Di Rocco
Spesso la cavalleria si accosta al solo concetto di utilizzo del cavallo nella pratica militare, al crociato disilluso di ritorno dalla terra santa o al templare inginocchiato verso la croce.
Effettivamente questi tre elementi non sono del tutto errati analizzando il contesto medievale in una maniera molto ampia e molto generica. In realtà però, la cavalleria, nella figura del cavaliere e della “Fraternitas” a cui apparteneva, era un’élite di pensiero e di azione. Non per forza i cavalieri erano legati al contesto religioso, anzi, essi rappresentavano nella società i “Bellatores”, la casta guerriera che si poneva tra gli “Oratores” e i “Laboratores” andando a creare una struttura organica che reggeva la società medievale.
Quello del cavaliere, comunque, era anzitutto un modo di essere guidato da una fede e un ideale.
Il cavaliere si poneva a bastione degli “inermes”, gli inermi, quali appunto vecchi, donne e bambini; seguiva la via dell’onore, la via del coraggio e della fedeltà e ricercava la verità. La cavalleria non era, quantomeno in principio, una casta chiusa. Bastava votarsi al codice cavalleresco per diventarne uno. Questo a smentire quantomeno in parte il classismo becero di cui vengono accusati.
Spesso diventare cavaliere non era neanche conveniente, era quindi una scelta di cuore e non di pancia.
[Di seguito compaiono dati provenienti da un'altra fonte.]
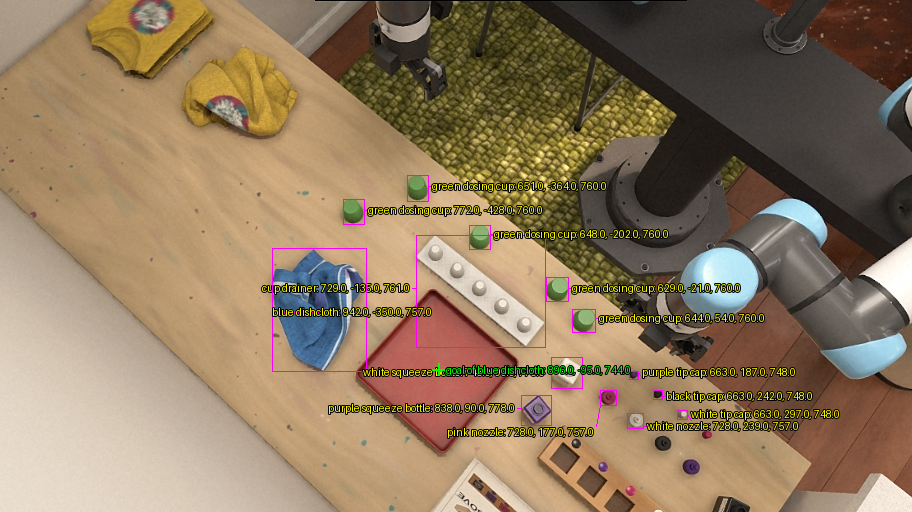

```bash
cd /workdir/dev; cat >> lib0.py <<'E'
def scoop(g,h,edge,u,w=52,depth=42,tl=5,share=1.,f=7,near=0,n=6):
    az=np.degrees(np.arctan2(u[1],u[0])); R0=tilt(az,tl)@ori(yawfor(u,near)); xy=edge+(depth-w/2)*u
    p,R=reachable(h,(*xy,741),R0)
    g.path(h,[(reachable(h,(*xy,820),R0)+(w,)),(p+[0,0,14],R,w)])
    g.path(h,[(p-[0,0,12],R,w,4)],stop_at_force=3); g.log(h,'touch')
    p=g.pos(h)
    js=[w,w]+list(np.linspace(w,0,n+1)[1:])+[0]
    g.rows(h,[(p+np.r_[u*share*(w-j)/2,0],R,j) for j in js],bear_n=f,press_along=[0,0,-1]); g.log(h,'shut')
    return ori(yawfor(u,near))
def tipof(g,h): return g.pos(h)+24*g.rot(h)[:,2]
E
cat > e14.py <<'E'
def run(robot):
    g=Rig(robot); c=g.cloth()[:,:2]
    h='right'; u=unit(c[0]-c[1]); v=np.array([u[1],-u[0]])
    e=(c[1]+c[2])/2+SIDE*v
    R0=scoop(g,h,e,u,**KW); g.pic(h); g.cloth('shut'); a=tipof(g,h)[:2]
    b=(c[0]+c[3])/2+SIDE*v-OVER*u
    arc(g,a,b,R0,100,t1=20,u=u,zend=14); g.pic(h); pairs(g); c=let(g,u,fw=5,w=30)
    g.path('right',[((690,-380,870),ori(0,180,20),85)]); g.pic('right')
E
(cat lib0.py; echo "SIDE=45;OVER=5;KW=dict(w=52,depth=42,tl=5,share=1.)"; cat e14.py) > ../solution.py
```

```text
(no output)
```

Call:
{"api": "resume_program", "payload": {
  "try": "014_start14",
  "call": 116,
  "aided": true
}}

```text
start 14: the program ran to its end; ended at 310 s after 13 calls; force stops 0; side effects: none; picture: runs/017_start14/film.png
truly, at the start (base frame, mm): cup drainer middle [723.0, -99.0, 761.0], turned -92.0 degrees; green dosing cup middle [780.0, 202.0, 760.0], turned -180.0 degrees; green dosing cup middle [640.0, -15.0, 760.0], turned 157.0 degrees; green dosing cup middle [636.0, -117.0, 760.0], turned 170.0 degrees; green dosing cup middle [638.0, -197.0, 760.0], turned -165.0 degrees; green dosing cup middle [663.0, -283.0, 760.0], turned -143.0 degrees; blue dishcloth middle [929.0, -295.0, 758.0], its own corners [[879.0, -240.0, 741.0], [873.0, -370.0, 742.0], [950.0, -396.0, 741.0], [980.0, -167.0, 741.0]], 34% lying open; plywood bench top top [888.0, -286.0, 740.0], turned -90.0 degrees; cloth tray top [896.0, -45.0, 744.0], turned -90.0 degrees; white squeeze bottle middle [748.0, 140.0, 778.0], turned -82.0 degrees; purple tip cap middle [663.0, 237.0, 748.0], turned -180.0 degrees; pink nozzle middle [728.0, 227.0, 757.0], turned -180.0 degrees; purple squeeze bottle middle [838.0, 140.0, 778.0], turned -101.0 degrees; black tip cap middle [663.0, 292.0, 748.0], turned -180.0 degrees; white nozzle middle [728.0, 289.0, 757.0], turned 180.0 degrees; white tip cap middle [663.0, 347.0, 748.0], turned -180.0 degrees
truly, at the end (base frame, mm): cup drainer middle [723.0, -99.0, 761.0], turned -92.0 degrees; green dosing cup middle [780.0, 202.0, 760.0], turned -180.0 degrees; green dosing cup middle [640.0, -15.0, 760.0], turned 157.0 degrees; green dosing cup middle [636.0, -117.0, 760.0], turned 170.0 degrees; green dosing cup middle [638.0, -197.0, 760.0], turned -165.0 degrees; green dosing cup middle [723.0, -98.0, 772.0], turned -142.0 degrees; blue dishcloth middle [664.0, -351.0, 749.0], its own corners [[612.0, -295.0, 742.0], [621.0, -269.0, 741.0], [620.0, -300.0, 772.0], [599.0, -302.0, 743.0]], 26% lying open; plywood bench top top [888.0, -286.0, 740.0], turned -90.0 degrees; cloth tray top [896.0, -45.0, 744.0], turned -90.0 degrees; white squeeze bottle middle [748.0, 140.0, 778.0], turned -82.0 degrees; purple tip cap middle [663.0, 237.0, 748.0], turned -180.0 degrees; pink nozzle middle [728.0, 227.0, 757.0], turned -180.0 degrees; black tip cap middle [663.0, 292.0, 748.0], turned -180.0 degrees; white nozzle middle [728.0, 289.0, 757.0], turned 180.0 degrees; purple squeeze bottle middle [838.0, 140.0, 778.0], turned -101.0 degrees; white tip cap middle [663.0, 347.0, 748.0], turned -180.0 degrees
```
L’effige del cavaliere divenne quasi mistica, i più deboli addirittura ne invocavano la venuta nel momento del bisogno. Il cavaliere aveva assunto la figura di colui che combatteva nonostante l’incertezza della vittoria, rimanendo fedele ai suoi principi fino al trionfo o fino alla morte. Meglio quest’ultima che il disonore.
Legare e donare se stessi ad una causa e ad un giuramento.
L’unica certezza era quella della lotta, costante nella vita del cavaliere anche in tempi di pace.
Il nemico del cavaliere venne incarnato dalla classe mercantile e borghese. Non nelle persone fisiche ma nella loro mentalità. La cosiddetta “Gens Novae” non vedeva un orizzonte nella lotta, ne tantomeno aveva un codice di valori e di ideali che la “Fraternitas” cavalleresca ebbeinvece sin dal suo principio. La neonata “Gens Novae” era fondamentalmente materialista, e finalizzava la sua esistenza ricercando una ricchezza spasmodica. Per quest’ultima ideali, guerra e valori erano una perdita di tempo. La lotta non era una possibilità di innalzare una virtù, ma una perdita di bilancio.
Laddove il cavaliere vedeva nel cavaliere nemico un confratello in campo opposto, il mercante che combatteva vedeva nel cavaliere solo un soggetto che interrompeva la sua attività facendogli perdere denaro e rischiare la vita.
Il mercante combatteva libero da qualsiasi deontologia militare e sotto lo stimolo dell’urgenza di tornare presto ai propri affari sospesi.
Col tempo e le innovazioni militari la figura del cavaliere venne meno, dove la tradizione cavalleresca arrancava la “gens novae” guadagnava terreno.
Oggi la figura del mercante ha assunto una posizione predominante: il ricco capitalista senza scrupoli che manovra popoli e nazioni è un qualcosa di effettivo e visibile, mentre la “fraternitas” cavalleresca è venuta meno. Ma nonostante l’imparità della lotta e nonostante l’incertezza della vittoria possiamo ancora essere cavalieri del nostro tempo.
Possiamo ancora legarci ad una fede.
Possiamo ancora legarci ad un giuramento.
Possiamo ancora avere un orizzonte nella lotta.